The conversations that I host in The Homcomers are all over this enormous nation and what they all have in common is the idea of home and that sense of responsibility and love and place being somehow at odds with the way our current economic and class structure works. The people who are going back, or who are saying, ‘I’m not going to leave for any extended period of time,’ to my mind, they are they are heroes in sort of rectifying what has become a severe social imbalance between rural and urban America.

AM: Then do you feel like you’re seeing a shift in this narrative around home? I see so many people in my life personally who have moved away and are starting to think about coming back to West Virginia, where I’m from and also based for 100 Days, just because their families are still here, they’re getting married, they want to start families of their own, and I see them grapple with this idea of failure. ‘If I come back, I have failed.’ At a national level, as you have these conversations with people, do you see them push away and push back at that idea of ‘if I go home, I have failed?’

SS: It really gets to the heart of the American psyche, to my mind, in that our sort of foundational tale of ourselves is about individualism, it’s about the ambitious seeker striking out and making good and doing better than her parents. It’s all quite aspirational and the story that we have tracked along that aspiration has to do with an exodus from places that our classist society views as backward, undesirable, ‘why would anybody want to live there,’ you know?

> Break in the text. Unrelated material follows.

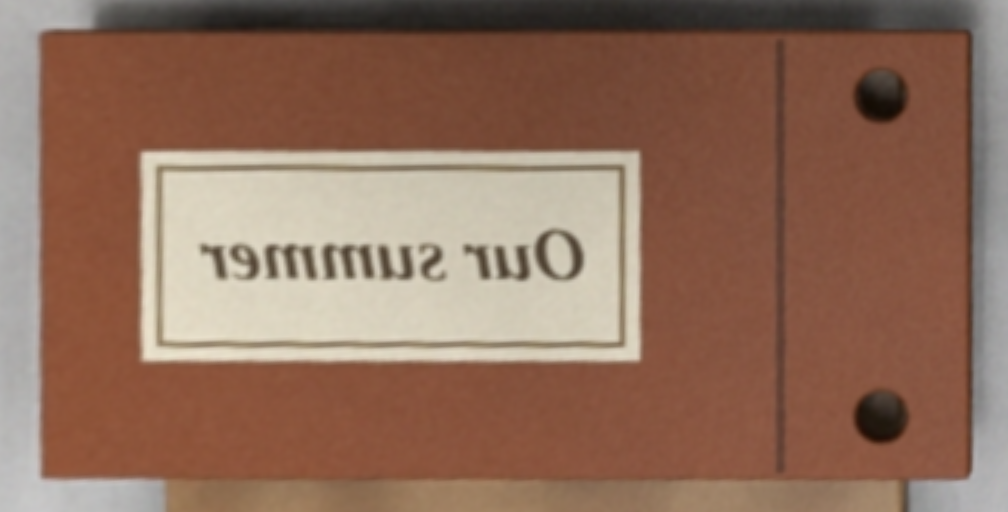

The term that some sociologists use to refer to people seeking a college education then being kind of siphoned away from particular areas of this country is brain drain. There is a sort of condescension inherent that the people who stay behind must be dumb.

Of course, that’s not the case at all. Some of the most brilliant people I know are people who never left, but they might have had a different set of opportunities, or lack thereof, perhaps. They had a different value set at work when they were making decisions about what to do with their lives.

So we’ve got to get more sophisticated as a country about how we appraise the the relationship between one’s location one’s merit. Our vision of the successful American, I guess, those components are also contained in the the proud residents of rural and small town spaces, but we correlate those attributes with urban America, and that has to do with money. It’s got to do with all sorts of things, but when you’ve got a popular culture continually reinforcing that narrative– not to mention political headlines that reduce those sorts of debates to red states and blue states as though the state lines separate different kinds of people. I occupy both of those places simultaneously, and I am the same person.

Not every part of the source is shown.